I poured my glass half full of whisky again. “Kemp manages.”

“Oh, that’s politics, Takeshi. Not the same thing. Mishmashed neoQuellist sentiment and old time Commin, Commu—” he snapped his fingers. “Come on, you’re from Harlan’s World. What’s that stuff called?”

“Communitarianism.”

“Yes, that.” He shook his head sagely. “That stuff isn’t going to stand the test of time like a good heroic tale. Planned production, social equality like some sort of bloody grade school construct. Who’d bite into that, for Samedi’s sake? Where’s the savour? Where’s the blood and adrenalin?”

I sipped the whisky and stared out across the warehouse roofs of Dig 27 to where the dighead’s angular limbs stood steeped in the glow of sunset. Recent rumour, half-jammed and scrambled as it unreeled on illicitly-tuned screens said the war was heating up in the equatorial west. Some counterblow of Kemp’s that the Cartel hadn’t allowed for.

Pity they didn’t have Carrera around any more, to do their thinking for them.

I shivered a little as the whisky went down. It bit well enough, but in a polite, smoothly educated way. This wasn’t the Sauberville blend I’d killed with Luc Deprez, a subjective lifetime ago, last week. Somehow I couldn’t imagine someone like Roespinoedji giving that one house room.

“Plenty of blood out there at the moment,” I observed.

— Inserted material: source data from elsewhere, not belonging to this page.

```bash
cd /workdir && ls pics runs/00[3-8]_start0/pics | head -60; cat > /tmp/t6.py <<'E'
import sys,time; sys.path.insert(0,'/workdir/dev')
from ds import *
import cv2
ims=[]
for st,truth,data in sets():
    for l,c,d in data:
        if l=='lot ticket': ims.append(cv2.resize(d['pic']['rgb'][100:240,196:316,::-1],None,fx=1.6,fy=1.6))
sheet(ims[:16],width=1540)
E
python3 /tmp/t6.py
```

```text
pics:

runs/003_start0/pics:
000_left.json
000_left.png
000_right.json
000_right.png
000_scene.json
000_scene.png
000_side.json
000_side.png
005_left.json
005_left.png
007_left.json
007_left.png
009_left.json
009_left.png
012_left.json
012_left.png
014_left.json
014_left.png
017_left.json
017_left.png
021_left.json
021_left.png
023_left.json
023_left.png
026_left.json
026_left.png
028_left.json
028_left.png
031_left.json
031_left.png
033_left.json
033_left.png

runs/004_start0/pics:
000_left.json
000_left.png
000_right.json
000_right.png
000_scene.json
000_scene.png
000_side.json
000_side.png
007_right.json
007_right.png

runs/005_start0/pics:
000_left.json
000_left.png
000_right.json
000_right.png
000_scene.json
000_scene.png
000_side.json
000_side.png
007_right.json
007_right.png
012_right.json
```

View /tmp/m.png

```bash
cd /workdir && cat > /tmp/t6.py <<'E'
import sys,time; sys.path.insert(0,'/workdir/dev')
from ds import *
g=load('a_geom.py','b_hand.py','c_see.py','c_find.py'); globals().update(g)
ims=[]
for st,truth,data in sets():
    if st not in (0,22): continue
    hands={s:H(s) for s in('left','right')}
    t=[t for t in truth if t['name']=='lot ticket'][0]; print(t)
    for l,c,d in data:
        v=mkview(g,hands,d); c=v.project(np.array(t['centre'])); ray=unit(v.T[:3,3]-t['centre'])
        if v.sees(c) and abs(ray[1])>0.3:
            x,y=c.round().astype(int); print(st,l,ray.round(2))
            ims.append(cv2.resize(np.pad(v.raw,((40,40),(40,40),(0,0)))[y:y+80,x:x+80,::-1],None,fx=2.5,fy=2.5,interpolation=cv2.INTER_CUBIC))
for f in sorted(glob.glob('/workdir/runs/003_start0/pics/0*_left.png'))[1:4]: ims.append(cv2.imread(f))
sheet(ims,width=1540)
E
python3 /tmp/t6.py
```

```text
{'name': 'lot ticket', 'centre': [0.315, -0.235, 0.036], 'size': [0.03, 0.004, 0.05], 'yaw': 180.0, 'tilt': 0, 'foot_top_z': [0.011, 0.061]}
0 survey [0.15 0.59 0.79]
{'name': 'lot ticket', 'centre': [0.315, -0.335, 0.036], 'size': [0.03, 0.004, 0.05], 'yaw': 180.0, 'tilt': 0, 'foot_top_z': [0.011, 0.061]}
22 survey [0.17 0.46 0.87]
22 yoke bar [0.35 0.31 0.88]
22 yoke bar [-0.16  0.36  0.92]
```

“Yes, now there is. But that’s the revolution. Think about afterwards. Suppose Kemp won this ridiculous war and implemented this voting thing. What do you think would happen next? I’ll tell you.”

“Thought you would.”

“In less than a year he’d be signing the same contracts with the Cartel for the same wealth-making dynamic, and if he didn’t, his own people would, uh, vote him out of Indigo City and then do it for him.”

“He doesn’t strike me as the sort to go quietly.”

“Yes, that’s the problem with voting,” said Roespinoedji judiciously. “Apparently. Did you ever actually meet him?”

“Kemp? Yeah, a few times.”

“And what was he like?”

He was like Isaac. He was like Hand. He was like all of them. Same intensity, same goddamned fucking conviction that he was right. Just a different dream of what he was right about.

“Tall,” I said. “He was tall.”

“Ah. Well, yes, he would be.”

I turned to look at the boy beside me. “Doesn’t it worry you, Djoko? What’s going to happen if the Kempists fight their way through this far?”

He grinned. “I doubt their political assessors are any different to the Cartel’s. Everyone has appetites. And besides. With what you’ve given me, I think I have bargain capital enough to go up against old Top Hat himself and buy back my much-mortgaged soul.” His look sharpened. “Allowing that we have dismantled all your dead hand datalaunch security, that is.”

“Relax. I told you, I only ever set up the five. Just enough so that Mandrake could find a few if it sniffed around, so it’d know they were really out there. It was all we had time for.”

“Hmm.” Roespinoedji rolled whisky around in the base of his glass. The judicious tone in the young voice was incongruous. “Personally, I think you were crazy to take the risk with so few. What if Mandrake had flushed them all out?”

I shrugged. “What if? Hand could never risk assuming he’d found all of them, too much at stake. It was safer to let the money go. Essence of any good bluff.”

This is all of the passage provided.